AS A paediatrician - and parent I have many unfulfilled wishes for the well being of Irish children. I would wish them all to be loved and protected, preferably by two parents.
I would be in favour of universal breast feeding, compulsory immunisation, enforced school attendance and access to all preventive medical services. But I would be opposed to mandatory reporting of suspected child abuse as demanded by the ISPCC and others on the basis of several high profile cases.
Mandatory reporting implies mandatory investigation, mandatory adjudication and mandatory decision. Mandatory reporting of suspicions will result in widespread implication of guilt until proven otherwise.
Those in favour of mandatory reporting of suspected child abuse or neglect have a responsibility to define clearly what they mean by (a) suspicion. Does a hearsay suggestion from a neighbour constitute reasonable suspicion? (b) What or who is "at risk"? By definition, for example, a child being reared by actively drug abusing parents is "at risk". Should they all be reported? (c) What is child abuse?
The definition of abuse is arbitrary and subjective. The severe cases (fractures, bruises etc) are relatively easy, but what of smacking, neglect and wilful deprivation? The ISPCC is actively campaigning to abolish physical punishment of children. Should all parents known to smack or strike their children be mandatorily reported?
(d) What constitutes child neglect? Consider two scenarios. I regularly pass travellers in the street begging with their children. Some of them attend my clinic. The behaviour of their parents is, in my opinion, an abuse of children. Should I be obliged to report all of them to the statutory authorities?
A public health nurse has a large number of single deprived parents in her visiting area. Some of them occasionally leave young children unattended when they go out. The nurse rightly warns that this is neglect. Should she statutorily report all such parents on first offence? She would rapidly lose the confidence of these mothers and join the ranks of "them" (i.e., the law etc).
In the ISPCC scenario, do the "health professionals" have a duty to report incidences of suspected abuse while "on duty" or at any time? A family doctor in a rural area may never be off duty, and his contacts with his patients will be professional, social and casual.
How could he/she retain the confidence of that community if he/she had to (in the words of Cian O Tighernaigh) "report all suspicions or knowledge that a child has been abused or neglected, is being abused or neglected, or may be at risk of abuse or neglect directly to the statutory authorities" (Irish Doctor, 1996).
The sad truth of Ireland 1996 is that many children are reared in situations that render them "at risk" of abuse or neglect. Children of alcoholics, of drug addicts, of mothers who have had multiple parenting partners, of single teenage parents, for example, are all at increased statistical, and in some cases real, risk of abuse. Should they all be reported?
MANDATORY reporting carries with it the reality of false allegation. Kieran McGrath (editor of Irish Social Worker) recently stated that three quarters of mandatorily reported cases of abuse in Australia turned out to be unsubstantiated.
False allegations of abuse are to families harmful, painful and protracted. They are especially hurtful in small, rural communities where, despite apparent confidentiality, rumours or suspicion of abuse can spread rapidly through the community.
One of the earlier myths promulgated about child abuse is that children never lie. Children may not lie, but they are very capable of repeating lies fed to them by one or other parent, in disputed marital breakdowns.
It is very difficult, if not impossible, for a doctor or nurse to retain a continuing professional relationship with a family they have wrongly accused of child abuse.
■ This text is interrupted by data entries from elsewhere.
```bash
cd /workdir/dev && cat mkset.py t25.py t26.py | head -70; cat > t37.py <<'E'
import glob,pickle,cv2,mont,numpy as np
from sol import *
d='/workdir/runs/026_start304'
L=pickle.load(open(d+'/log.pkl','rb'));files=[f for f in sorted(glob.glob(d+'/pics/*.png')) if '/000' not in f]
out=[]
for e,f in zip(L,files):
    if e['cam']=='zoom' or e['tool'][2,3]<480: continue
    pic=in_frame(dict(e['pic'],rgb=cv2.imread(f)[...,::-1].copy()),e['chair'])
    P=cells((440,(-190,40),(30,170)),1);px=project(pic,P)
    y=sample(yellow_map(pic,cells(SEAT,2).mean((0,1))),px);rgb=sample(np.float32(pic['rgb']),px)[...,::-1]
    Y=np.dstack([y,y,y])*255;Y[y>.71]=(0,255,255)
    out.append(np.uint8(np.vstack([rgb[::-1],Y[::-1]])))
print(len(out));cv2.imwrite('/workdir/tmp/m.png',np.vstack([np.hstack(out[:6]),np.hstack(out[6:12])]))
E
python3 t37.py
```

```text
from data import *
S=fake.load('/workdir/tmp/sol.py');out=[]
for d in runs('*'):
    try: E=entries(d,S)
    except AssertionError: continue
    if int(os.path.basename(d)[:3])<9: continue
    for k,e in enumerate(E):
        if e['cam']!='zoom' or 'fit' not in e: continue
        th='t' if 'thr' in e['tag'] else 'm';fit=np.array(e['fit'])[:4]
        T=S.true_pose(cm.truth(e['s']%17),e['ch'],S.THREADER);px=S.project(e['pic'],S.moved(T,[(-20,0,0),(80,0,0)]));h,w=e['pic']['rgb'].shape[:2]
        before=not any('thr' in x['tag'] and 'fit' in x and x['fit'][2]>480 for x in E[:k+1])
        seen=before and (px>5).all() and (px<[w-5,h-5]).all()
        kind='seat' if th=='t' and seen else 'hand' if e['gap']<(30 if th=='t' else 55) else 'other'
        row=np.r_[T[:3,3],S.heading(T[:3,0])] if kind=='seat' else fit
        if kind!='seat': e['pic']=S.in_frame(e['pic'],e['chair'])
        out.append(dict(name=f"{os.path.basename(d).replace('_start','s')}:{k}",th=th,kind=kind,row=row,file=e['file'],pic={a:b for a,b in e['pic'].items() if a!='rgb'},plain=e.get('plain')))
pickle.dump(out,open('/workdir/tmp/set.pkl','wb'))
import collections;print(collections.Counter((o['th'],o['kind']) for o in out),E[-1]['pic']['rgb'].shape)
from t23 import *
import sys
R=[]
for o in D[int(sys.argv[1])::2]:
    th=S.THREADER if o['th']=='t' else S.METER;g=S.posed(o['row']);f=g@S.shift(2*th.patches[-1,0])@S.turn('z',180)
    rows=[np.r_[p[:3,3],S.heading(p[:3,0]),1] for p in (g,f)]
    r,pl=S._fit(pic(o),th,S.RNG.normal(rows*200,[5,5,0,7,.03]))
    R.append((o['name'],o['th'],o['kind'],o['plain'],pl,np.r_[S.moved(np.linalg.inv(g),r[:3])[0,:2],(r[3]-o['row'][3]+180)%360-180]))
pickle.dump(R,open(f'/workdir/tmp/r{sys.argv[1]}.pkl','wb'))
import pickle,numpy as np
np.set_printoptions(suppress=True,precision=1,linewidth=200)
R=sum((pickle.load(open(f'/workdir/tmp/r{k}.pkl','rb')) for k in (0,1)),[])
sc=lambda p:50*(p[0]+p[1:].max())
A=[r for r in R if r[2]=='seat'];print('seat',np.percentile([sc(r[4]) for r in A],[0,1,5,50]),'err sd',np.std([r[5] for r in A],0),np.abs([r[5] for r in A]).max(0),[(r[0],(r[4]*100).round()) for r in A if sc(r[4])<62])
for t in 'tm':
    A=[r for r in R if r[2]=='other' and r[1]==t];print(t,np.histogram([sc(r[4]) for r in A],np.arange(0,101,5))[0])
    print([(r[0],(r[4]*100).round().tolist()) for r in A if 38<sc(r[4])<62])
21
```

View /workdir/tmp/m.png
Will the law really protect professionals who make a wrong but well intentioned allegation?
There are numerous medical pitfalls in child abuse. I cite two. A five year old boy is brought to hospital with multiple "suspicious" bruises. Ten days after presentation - an unusual bruising disorder is diagnosed. A mandatory obligation to report suspicions on day one would have been very unhelpful.
Another example. A six month old baby is brought to hospital with seizures. A brain scan reveals a haemorrhage into the brain. The appearances are consistent with the "shaken baby syndrome" (a known type of child abuse injury). On questioning, the parents say the child stopped breathing and that they vigorously shook him. An obligation to report the suspicion could be devastating to parents.
Mandatory reporting will employ battalions of social workers, demand caseloads of data collection, involve gardai in numerous domestic squabbles and require counsellors galore to calm the falsely accused. Will it protect children and prevent cases of child abuse? Probably, but at what cost?
The ISPCC's campaign is well intentioned but poorly thought out. If mandatory reporting were introduced, professionals would probably report every little thing if only to protect themselves, not children.
One of my children, when younger, was heard one day shouting out of his bedroom window: "Don't hit me, don't hit me." Should I have been reported?